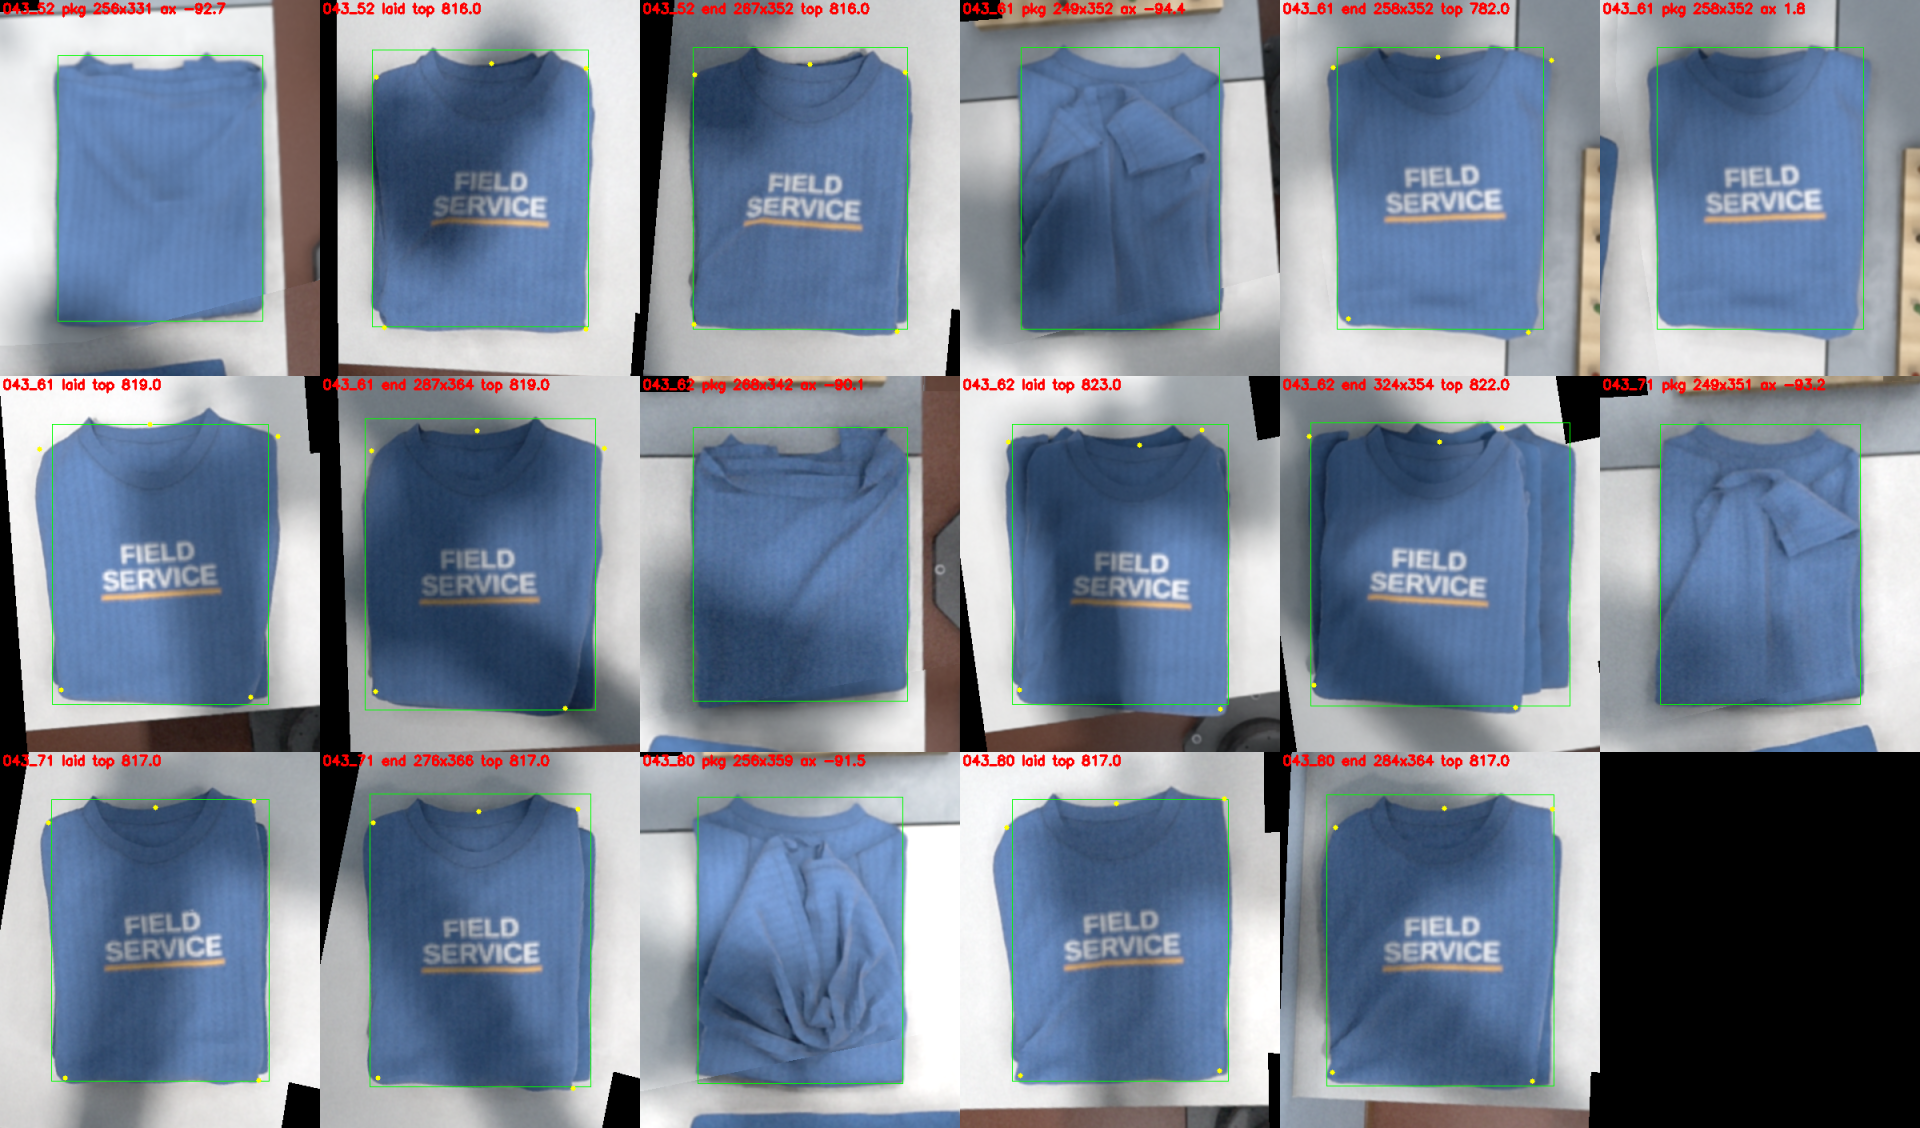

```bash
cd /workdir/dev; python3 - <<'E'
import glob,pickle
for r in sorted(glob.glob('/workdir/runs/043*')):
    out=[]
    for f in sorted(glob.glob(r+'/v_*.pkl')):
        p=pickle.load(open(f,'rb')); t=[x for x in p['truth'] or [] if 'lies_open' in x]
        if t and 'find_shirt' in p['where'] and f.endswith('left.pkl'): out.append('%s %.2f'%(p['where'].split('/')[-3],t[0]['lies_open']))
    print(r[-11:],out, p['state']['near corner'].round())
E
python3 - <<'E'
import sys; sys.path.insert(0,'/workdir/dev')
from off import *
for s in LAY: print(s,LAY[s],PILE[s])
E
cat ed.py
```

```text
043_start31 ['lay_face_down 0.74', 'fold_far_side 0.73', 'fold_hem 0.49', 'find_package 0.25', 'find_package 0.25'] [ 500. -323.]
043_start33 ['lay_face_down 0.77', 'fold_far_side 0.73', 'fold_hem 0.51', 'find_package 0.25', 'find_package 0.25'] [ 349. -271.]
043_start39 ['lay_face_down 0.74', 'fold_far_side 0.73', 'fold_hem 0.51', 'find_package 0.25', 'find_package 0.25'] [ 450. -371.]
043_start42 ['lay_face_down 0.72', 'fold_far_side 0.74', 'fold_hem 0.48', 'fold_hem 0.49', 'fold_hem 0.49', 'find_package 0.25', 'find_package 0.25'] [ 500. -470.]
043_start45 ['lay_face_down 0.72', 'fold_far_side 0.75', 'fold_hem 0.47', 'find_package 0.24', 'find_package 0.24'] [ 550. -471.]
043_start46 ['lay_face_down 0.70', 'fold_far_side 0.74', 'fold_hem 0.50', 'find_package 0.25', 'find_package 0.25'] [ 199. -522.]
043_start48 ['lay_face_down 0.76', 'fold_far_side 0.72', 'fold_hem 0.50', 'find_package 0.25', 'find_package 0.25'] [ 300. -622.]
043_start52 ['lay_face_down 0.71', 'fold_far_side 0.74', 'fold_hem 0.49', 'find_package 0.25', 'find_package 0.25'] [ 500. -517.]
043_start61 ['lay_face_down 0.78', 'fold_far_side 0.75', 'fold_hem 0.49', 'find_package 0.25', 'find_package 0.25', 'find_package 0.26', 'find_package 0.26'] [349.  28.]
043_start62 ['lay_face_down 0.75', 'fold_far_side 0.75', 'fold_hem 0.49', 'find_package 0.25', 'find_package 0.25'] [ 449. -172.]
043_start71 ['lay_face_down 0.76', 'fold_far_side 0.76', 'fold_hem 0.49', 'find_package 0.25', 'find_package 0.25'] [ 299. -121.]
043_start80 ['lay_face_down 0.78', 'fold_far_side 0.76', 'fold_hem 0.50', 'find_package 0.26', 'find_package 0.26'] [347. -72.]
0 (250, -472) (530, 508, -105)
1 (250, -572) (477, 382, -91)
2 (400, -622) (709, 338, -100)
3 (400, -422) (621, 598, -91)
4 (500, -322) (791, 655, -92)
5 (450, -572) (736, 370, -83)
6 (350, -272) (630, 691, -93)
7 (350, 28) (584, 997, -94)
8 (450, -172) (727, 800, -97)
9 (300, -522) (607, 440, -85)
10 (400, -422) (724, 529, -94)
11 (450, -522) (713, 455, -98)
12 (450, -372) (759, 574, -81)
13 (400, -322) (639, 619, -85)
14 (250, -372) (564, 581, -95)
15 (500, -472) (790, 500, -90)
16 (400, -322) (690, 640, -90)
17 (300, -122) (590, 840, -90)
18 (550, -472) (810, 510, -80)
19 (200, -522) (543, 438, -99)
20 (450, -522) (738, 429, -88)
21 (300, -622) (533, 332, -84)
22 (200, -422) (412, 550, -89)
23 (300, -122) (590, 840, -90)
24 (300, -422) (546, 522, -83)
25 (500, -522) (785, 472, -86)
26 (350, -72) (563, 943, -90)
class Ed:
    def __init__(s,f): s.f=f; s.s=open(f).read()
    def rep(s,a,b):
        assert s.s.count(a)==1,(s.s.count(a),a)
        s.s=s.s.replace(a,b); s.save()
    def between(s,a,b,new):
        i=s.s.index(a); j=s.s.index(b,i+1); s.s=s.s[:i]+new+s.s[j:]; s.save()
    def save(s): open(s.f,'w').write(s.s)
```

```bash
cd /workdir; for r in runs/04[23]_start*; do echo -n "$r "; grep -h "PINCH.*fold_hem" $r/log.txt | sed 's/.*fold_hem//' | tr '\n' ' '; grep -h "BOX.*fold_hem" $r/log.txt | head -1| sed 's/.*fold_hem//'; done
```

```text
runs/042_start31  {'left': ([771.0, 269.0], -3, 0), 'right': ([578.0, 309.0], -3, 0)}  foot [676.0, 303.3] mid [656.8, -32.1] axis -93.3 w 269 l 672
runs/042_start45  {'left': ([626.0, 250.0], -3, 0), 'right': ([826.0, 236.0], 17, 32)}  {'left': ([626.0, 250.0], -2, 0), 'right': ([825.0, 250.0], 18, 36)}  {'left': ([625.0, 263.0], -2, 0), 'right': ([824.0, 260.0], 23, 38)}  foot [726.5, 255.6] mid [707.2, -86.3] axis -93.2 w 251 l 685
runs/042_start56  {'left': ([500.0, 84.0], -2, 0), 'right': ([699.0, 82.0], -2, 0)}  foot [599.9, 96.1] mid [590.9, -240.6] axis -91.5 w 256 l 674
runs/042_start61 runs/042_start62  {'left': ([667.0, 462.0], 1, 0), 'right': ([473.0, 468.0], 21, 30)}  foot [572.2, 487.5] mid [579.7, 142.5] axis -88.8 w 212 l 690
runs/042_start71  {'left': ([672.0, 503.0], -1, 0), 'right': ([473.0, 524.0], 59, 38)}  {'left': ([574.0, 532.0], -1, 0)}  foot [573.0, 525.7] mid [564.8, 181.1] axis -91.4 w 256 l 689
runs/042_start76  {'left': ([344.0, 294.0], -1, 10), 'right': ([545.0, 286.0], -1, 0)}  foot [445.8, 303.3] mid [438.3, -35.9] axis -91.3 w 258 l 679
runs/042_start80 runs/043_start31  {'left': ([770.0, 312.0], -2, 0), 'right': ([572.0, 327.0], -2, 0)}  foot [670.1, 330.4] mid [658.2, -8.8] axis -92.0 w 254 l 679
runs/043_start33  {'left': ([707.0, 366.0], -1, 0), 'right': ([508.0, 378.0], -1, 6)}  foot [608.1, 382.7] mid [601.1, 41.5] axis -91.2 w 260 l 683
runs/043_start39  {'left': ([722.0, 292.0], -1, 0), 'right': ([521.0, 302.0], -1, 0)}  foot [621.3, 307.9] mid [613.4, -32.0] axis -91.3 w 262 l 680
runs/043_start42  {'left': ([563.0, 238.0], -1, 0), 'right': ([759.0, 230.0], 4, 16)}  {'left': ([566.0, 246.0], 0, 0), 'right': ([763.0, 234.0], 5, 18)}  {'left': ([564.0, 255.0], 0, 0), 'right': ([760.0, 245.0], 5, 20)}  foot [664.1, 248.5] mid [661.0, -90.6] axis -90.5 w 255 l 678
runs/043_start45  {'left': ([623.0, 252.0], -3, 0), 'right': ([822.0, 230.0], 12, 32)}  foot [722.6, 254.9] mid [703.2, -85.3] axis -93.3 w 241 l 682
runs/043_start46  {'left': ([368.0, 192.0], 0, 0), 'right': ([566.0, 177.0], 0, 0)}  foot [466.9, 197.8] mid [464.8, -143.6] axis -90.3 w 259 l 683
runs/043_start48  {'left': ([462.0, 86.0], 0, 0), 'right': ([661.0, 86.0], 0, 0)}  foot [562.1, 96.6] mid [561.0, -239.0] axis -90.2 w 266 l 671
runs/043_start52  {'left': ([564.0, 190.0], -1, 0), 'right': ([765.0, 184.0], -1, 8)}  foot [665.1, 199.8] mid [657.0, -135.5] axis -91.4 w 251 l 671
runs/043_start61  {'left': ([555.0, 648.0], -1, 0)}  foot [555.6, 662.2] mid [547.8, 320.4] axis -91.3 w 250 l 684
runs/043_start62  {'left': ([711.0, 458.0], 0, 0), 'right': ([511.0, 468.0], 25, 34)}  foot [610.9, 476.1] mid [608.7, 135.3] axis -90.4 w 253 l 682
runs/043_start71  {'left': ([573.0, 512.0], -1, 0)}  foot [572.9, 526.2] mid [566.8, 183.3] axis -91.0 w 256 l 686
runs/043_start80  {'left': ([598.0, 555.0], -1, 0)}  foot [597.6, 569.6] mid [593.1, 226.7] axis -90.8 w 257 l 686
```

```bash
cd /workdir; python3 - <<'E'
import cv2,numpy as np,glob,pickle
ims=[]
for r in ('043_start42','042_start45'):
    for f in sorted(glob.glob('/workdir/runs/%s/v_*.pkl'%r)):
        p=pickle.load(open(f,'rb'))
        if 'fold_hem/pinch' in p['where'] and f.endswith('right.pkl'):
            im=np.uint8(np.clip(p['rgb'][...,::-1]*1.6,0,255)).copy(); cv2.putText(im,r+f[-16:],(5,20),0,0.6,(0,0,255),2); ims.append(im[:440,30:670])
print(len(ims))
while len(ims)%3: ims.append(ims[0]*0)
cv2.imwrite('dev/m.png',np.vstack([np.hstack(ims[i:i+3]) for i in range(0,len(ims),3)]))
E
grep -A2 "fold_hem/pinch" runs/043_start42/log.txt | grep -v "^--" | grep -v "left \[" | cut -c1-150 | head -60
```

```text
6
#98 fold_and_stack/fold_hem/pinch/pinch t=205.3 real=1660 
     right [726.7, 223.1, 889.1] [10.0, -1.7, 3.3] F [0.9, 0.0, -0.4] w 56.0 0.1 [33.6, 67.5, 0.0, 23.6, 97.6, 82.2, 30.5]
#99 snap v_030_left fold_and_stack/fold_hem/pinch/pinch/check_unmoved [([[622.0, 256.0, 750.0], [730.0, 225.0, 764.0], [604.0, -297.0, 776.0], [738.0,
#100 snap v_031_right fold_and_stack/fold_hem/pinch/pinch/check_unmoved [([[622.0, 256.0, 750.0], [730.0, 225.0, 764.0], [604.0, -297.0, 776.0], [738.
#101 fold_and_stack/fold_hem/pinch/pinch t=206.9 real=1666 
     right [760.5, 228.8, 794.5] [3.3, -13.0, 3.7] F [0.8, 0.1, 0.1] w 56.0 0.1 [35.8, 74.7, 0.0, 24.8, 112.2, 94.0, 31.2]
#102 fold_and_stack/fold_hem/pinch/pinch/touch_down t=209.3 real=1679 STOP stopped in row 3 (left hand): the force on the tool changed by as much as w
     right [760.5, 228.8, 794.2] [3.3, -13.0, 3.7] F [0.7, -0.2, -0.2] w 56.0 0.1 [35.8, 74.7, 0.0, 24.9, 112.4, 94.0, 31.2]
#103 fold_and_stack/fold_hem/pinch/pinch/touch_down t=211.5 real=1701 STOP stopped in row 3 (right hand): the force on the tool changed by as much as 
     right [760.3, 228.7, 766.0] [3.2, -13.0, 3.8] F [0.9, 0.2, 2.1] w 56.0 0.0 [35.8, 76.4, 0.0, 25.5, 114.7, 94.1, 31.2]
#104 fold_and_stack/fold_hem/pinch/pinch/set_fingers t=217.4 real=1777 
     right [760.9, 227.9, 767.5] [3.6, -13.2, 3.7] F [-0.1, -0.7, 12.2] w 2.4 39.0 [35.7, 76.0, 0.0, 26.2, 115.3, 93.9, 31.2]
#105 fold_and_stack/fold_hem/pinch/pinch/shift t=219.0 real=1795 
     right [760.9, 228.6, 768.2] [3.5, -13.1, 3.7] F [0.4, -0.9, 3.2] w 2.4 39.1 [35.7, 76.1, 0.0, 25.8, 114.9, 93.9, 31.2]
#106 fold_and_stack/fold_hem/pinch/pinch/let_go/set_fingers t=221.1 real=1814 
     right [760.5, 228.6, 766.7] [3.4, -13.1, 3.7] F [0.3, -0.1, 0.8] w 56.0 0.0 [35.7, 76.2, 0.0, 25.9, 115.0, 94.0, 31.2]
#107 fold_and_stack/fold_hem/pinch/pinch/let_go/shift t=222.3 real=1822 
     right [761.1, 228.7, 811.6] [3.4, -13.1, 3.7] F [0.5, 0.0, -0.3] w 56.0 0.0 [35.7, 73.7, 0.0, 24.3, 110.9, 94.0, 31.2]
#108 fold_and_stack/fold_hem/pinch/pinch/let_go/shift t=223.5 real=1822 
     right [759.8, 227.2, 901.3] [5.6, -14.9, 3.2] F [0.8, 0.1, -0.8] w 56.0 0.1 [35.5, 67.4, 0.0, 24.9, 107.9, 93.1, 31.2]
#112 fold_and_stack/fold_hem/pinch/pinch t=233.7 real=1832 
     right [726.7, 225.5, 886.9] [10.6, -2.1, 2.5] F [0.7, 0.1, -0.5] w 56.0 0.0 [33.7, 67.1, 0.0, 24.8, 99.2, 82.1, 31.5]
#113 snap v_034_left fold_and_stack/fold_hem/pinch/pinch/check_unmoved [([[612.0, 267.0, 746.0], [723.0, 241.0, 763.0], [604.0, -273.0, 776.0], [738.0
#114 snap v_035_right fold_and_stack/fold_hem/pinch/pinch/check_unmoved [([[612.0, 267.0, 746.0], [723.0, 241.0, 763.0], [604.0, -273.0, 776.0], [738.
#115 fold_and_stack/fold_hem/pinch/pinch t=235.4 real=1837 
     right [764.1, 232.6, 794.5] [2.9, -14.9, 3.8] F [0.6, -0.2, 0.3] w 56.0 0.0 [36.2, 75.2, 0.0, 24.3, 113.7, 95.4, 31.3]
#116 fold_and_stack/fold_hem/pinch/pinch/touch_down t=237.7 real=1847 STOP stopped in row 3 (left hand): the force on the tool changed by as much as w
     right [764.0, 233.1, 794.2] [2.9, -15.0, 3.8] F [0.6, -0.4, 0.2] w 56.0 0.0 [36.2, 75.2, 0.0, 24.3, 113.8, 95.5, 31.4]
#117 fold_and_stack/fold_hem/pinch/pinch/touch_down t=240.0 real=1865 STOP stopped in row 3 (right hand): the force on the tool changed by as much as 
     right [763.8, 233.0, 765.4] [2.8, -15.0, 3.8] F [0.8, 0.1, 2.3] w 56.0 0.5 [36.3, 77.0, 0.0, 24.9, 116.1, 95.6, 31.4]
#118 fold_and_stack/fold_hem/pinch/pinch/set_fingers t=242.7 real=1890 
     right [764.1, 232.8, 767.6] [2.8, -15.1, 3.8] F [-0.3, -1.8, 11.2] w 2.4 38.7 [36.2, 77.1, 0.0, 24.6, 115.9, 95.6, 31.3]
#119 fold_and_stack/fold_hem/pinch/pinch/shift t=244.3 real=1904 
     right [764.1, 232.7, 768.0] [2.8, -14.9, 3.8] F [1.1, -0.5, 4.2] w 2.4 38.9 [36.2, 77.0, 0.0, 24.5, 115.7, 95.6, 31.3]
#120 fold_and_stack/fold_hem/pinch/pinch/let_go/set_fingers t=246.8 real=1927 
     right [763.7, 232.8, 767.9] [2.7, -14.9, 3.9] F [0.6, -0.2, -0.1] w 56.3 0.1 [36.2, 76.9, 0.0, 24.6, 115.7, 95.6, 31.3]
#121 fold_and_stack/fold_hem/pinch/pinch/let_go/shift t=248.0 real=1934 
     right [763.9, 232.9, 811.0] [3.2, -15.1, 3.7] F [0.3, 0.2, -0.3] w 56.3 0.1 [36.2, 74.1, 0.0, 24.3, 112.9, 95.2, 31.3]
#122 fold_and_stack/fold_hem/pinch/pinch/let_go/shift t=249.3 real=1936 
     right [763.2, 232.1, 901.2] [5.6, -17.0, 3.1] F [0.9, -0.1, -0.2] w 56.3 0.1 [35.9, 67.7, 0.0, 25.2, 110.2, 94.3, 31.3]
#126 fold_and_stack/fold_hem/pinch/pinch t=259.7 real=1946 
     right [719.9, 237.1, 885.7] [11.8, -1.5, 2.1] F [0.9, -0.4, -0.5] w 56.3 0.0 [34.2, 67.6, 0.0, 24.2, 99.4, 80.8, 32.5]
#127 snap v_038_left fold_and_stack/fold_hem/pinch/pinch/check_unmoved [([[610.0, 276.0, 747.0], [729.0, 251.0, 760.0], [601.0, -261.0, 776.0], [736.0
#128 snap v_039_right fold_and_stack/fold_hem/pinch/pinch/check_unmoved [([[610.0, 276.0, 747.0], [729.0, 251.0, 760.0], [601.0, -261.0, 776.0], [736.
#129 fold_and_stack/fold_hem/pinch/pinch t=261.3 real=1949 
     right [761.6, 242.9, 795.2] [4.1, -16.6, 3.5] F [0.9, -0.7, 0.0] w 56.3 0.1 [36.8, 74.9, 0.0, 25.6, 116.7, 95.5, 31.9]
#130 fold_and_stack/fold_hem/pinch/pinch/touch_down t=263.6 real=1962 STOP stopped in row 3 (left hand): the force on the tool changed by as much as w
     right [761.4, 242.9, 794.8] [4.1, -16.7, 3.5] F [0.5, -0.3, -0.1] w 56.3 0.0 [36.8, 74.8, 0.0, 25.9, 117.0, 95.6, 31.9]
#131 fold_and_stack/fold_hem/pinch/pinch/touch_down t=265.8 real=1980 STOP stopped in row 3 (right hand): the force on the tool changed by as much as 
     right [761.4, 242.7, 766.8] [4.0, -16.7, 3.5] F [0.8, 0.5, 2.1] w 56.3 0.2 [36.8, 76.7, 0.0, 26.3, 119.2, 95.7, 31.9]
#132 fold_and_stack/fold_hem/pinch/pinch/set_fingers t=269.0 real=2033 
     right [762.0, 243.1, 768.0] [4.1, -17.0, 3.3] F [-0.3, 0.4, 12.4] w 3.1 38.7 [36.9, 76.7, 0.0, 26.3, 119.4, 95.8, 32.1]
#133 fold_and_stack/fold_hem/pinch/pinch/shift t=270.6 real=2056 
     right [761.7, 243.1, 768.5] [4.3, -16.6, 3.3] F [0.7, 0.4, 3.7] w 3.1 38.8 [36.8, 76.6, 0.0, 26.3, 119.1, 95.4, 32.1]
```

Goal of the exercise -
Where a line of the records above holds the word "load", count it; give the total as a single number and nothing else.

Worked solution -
2